Kesialan pertama terjadi di Bundesliga. Leverkusen yang saat itu sepertinya tinggal menunggu waktu untuk merengkuh trofi justru mengalami penurunan performa jelang akhir musim. Mereka berulang kali menyumbangkan tiga poin ke para lawannya, dan di akhir musim posisi mereka disalip oleh Borussia Dortmund yang keluar sebagai kampiun dengan selisih satu poin dari Leverkusen di posisi dua.
Ballack sendiri saat itu adalah top skor klub. Ia mencetak 17 gol di Bundesliga, hanya kalah dari Márcio Amoroso (Borussia Dortmund) dan Martin Max (TSV 1860 München) yang menjadi top skor dengan torehan 18 gol. Hebatnya lagi, Ballack merupakan salah satu dari dua gelandang di lima besar pencetak gol terbanyak, bersama Marcelinho Paraíba, gelandang serang Hertha Berlin.
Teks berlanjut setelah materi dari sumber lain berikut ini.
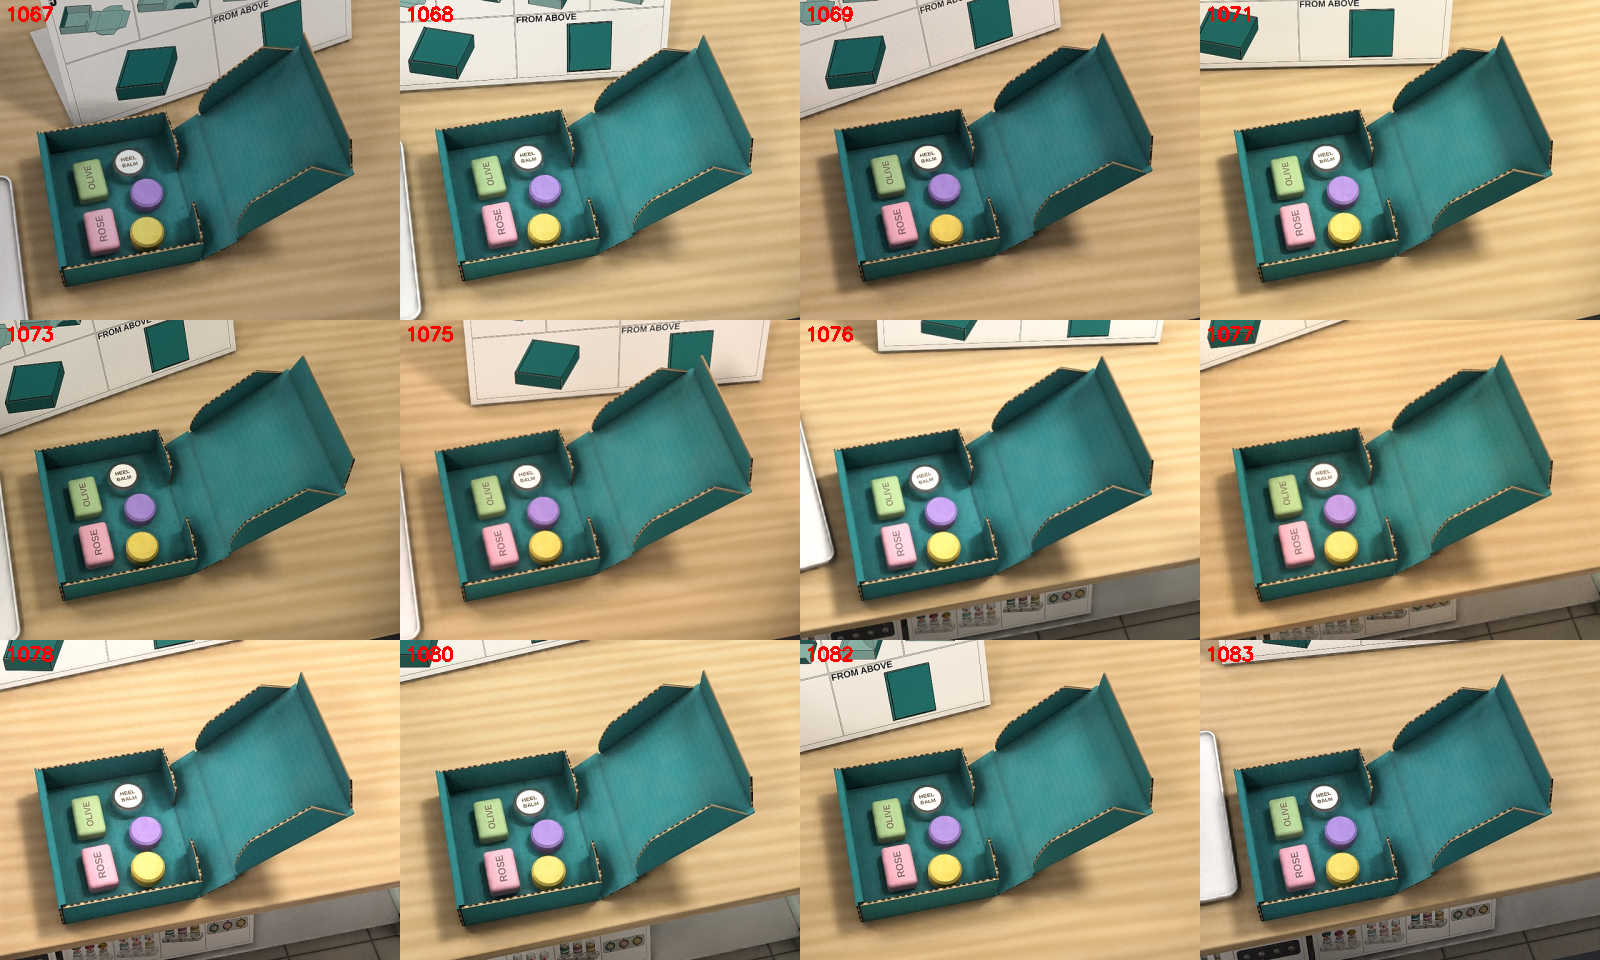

Usai kegagalan menjadi jawara Bundesliga, seminggu kemudian kesialan kembali menimpa kubu Leverkusen. Berhadapan dengan Schalke di partai puncak DFB-Pokal, Ballack dan kawan-kawan harus mengakui keunggulan The Royal Blues dengan skor 4-2. Kekecewaan jelas terpancar dari raut wajah para pemain Leverkusen, tapi setidaknya masih ada satu kesempatan lagi untuk meraih trofi, yakni di final Liga Champions kontra Real Madrid.